Member of the Illinois House of Representatives from the 116th district 115th District (1991-1993)
- In office January 1991 – June 1997
- Preceded by: Charles Goforth (115th)
- Succeeded by: Dan Reitz (116th)

Personal details
- Born: November 7, 1958 DuQuoin, Illinois, US
- Died: June 27, 1997 (aged 38) Near Du Bois, Illinois, US
- Party: Democratic
- Spouse: Reita Jean
- Children: Three
- Occupation: Coal Miner

= Terry Deering =

American politician (1958–1997)

Terry Deering (November 7, 1958 – June 26, 1997) was an American legislator and coal miner who served as a Democratic member of the Illinois House of Representatives from January 1991 until his death in June 1997.

==Biographical sketch==
Born in DuQuoin, Illinois, Deering went to Nashville High School in Nashville, Illinois.

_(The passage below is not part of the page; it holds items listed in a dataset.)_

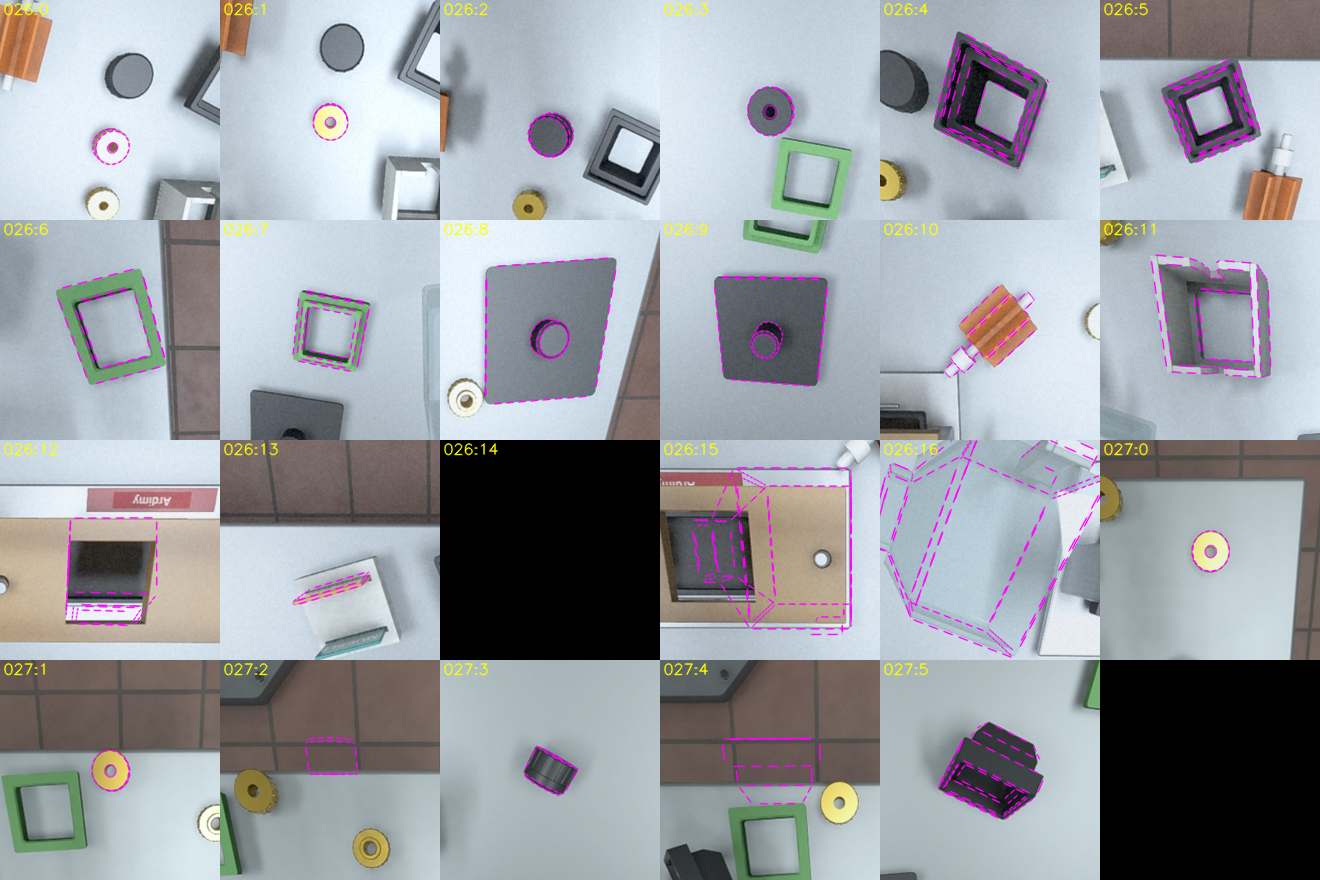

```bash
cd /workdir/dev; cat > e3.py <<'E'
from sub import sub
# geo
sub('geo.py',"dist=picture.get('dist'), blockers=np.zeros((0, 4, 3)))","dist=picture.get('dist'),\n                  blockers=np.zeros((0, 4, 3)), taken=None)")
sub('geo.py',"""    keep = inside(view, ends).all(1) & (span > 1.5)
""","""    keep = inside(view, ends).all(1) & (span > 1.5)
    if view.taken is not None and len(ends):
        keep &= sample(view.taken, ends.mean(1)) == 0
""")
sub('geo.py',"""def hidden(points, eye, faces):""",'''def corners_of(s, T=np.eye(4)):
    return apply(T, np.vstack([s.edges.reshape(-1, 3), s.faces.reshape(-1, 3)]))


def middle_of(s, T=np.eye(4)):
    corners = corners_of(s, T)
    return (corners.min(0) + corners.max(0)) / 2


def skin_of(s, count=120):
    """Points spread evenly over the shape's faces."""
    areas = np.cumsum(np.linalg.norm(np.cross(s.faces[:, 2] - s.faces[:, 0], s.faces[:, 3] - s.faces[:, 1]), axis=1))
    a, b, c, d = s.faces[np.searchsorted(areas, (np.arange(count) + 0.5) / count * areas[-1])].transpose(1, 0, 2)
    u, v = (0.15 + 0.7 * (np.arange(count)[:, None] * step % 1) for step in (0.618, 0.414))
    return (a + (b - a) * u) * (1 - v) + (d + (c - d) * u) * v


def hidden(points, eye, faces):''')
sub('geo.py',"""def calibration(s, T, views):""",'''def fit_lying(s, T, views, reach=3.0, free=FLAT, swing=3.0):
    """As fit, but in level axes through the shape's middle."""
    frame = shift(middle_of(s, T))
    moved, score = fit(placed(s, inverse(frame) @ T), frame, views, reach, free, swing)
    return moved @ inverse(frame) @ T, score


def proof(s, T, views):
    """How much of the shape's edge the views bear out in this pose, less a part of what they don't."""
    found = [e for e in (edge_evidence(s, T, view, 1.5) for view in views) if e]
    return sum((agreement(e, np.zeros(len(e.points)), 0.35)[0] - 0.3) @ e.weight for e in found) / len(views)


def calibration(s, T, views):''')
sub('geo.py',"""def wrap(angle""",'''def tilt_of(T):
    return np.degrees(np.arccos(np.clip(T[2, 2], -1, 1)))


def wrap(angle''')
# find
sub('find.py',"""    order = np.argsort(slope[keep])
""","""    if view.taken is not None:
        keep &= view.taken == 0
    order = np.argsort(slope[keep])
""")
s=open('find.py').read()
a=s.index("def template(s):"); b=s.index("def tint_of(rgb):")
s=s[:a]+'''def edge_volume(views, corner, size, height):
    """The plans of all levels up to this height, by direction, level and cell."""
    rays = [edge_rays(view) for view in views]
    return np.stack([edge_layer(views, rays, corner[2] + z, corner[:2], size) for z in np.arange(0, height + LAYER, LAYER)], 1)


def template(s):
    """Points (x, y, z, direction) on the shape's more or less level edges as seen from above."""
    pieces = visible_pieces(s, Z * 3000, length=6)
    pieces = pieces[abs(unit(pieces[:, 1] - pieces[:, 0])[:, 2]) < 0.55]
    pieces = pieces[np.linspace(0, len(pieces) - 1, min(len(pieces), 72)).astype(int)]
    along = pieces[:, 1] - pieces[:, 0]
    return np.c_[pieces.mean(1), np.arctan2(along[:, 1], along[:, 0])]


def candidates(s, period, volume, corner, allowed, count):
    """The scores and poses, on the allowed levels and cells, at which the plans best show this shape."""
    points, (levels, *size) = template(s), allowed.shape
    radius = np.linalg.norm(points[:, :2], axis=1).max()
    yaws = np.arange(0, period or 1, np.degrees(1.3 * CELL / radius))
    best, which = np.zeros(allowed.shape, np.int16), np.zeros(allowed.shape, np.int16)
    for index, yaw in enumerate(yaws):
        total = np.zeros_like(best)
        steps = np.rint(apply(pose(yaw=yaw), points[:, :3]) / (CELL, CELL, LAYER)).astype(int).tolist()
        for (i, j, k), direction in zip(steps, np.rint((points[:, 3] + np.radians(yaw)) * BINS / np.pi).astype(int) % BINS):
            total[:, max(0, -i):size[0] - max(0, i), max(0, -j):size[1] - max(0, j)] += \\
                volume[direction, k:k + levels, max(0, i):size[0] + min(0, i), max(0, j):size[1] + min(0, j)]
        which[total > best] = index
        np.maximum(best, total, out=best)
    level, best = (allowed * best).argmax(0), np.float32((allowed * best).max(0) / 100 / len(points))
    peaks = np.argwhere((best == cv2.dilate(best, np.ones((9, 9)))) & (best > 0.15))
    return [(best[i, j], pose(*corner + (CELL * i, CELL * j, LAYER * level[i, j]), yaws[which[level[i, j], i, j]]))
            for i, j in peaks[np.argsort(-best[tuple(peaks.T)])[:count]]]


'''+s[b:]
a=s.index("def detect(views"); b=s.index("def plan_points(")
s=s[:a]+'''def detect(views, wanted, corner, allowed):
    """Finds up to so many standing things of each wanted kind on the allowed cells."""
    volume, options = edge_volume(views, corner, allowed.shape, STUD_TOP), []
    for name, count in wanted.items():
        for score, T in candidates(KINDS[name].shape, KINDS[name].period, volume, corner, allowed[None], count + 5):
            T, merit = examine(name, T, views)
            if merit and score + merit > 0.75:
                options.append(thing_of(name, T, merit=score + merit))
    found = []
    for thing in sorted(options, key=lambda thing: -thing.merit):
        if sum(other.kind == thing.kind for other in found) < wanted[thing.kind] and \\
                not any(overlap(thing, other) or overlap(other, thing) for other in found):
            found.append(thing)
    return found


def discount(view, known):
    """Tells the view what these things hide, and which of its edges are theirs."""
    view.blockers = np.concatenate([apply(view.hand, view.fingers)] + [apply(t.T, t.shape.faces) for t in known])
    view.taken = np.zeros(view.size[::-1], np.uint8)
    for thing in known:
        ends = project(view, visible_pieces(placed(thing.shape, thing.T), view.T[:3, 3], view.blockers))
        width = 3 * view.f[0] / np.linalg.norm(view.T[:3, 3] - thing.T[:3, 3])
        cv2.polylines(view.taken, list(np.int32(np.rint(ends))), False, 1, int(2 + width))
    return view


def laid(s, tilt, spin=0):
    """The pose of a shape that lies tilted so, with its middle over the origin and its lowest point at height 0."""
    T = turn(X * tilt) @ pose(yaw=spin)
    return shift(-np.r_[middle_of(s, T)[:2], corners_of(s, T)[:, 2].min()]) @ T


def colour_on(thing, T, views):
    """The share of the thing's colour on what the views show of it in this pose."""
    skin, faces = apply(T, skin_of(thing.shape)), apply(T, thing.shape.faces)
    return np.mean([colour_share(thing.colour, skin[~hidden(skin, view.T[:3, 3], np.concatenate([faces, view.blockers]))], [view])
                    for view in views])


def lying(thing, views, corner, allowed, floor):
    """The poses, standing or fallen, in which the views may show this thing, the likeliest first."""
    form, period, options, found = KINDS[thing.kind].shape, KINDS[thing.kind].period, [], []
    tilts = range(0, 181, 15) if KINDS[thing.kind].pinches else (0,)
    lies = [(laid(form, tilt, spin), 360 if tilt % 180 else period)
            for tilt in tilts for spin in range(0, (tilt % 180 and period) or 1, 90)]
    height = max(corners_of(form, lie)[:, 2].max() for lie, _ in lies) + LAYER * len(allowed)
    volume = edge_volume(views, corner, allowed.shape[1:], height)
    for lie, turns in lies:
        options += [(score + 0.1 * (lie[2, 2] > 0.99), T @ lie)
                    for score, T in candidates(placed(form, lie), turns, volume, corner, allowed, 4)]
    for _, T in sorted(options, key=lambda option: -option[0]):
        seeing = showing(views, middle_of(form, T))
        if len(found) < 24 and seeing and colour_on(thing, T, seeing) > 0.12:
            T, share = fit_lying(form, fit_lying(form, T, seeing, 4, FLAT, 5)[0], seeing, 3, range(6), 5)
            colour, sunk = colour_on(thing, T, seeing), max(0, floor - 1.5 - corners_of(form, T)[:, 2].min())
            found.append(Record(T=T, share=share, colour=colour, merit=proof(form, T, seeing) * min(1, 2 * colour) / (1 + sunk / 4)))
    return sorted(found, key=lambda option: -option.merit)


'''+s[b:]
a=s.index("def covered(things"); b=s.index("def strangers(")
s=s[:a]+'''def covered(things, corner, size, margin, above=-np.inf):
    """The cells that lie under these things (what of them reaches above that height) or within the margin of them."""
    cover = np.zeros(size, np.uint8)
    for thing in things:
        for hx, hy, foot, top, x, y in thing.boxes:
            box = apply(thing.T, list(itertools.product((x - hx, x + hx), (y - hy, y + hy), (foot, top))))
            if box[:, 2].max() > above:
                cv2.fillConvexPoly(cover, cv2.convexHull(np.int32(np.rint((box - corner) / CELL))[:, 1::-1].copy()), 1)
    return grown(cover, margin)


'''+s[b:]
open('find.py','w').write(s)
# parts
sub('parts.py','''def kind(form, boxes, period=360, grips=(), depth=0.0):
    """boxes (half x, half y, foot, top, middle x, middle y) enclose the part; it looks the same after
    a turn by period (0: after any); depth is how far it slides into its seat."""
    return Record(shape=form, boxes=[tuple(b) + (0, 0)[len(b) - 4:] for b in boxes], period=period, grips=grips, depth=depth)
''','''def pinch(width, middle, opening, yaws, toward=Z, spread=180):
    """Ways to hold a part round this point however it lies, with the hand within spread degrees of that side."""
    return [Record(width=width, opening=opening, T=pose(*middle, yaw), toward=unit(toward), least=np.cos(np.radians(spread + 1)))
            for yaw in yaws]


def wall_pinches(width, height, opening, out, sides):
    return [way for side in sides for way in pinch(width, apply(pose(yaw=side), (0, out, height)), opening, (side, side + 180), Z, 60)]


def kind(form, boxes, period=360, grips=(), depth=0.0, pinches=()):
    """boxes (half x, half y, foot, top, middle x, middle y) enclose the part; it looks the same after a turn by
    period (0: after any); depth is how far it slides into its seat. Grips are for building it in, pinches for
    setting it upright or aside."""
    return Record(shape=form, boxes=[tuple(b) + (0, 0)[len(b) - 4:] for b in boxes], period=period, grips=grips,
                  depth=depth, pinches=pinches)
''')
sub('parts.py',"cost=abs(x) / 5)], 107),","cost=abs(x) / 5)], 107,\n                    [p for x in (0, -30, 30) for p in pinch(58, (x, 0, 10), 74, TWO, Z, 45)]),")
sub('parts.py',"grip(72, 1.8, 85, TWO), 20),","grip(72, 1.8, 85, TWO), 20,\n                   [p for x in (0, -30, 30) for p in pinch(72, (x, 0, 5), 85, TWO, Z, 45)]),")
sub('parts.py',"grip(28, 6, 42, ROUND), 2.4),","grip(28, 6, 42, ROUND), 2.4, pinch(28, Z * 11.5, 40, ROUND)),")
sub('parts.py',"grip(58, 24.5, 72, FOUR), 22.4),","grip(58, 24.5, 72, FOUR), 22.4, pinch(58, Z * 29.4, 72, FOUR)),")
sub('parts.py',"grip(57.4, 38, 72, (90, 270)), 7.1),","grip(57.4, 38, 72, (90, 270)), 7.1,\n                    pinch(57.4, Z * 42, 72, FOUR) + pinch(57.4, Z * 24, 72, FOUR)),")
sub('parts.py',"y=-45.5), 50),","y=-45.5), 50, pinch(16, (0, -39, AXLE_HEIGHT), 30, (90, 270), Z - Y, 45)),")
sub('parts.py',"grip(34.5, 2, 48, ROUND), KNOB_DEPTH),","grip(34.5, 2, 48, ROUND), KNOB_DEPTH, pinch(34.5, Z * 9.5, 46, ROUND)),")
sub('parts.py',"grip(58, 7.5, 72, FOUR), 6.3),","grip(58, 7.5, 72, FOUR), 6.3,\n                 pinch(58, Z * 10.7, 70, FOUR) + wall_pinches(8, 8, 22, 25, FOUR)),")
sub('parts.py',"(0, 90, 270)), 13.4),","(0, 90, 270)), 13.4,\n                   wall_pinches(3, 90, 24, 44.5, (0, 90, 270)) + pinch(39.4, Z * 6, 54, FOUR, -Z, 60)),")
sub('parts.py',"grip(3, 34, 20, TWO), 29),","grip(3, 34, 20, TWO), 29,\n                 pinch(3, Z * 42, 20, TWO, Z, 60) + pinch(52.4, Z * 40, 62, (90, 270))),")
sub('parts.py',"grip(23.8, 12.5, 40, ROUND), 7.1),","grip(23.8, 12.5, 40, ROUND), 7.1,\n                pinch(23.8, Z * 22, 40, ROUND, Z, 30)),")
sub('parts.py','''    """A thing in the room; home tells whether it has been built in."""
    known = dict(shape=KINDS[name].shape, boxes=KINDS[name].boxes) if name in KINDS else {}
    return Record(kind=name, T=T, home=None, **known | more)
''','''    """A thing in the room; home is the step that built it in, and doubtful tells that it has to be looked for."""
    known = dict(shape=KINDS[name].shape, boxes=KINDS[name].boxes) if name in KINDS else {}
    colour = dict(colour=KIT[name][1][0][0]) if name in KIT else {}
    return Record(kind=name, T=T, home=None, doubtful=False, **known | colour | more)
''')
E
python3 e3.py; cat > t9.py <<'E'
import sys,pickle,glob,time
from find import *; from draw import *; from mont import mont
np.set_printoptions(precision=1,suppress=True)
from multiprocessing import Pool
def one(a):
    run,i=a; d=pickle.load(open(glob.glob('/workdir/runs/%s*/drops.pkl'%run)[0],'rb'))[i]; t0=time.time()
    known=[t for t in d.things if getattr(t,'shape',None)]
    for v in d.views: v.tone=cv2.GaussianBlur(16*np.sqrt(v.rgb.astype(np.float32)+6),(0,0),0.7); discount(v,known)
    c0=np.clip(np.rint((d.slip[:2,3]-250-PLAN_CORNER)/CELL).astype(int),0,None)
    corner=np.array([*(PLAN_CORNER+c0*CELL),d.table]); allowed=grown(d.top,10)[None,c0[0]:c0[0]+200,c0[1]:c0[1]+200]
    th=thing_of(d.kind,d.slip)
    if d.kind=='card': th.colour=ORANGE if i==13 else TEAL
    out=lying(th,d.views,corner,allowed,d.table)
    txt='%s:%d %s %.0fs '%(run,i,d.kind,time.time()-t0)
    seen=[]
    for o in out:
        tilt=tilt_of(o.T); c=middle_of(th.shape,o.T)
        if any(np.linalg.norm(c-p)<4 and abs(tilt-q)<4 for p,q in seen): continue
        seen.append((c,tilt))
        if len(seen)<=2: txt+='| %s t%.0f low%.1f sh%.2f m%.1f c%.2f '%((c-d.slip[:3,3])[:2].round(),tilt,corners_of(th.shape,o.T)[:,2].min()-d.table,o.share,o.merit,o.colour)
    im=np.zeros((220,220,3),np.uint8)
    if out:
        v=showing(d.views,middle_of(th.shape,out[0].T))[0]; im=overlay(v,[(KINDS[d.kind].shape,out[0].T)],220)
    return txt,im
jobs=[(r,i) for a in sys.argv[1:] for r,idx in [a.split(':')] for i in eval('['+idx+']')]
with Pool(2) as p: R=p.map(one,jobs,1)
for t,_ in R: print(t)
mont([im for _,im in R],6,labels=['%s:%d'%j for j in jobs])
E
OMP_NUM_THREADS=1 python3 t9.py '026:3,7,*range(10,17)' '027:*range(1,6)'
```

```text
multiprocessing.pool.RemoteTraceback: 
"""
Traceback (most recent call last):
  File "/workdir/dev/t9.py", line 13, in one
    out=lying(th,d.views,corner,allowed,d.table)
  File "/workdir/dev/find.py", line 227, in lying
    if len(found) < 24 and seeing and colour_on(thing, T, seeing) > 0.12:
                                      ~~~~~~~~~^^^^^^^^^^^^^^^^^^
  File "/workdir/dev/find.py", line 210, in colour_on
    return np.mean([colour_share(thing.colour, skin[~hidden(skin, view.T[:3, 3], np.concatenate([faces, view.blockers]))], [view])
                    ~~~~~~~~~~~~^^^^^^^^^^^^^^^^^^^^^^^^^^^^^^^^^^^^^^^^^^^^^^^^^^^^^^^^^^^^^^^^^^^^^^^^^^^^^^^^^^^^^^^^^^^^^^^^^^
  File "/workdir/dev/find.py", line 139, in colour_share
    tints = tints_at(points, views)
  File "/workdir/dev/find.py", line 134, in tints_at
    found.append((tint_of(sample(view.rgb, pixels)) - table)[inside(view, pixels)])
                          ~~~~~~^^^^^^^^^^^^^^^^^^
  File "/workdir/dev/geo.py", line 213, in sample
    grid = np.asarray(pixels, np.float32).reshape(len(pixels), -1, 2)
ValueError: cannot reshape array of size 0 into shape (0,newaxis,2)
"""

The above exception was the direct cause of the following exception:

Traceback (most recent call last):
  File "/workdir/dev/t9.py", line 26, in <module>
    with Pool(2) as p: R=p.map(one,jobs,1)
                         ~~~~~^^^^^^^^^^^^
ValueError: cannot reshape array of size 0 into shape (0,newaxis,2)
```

He was a coal miner and then served as Mayor of Du Bois, Illinois. In the 1990 general election Deering defeated Republican incumbent Charles Wayne Goforth in what was regarded as an upset.
He served in the Illinois House of Representatives, as a Democrat, from 1990 until his death. He died in an auto accident near Du Bois, Illinois. Local Democratic Party leaders appointed Dan Reitz, a County Commissioner in Randolph County, to succeed Deering.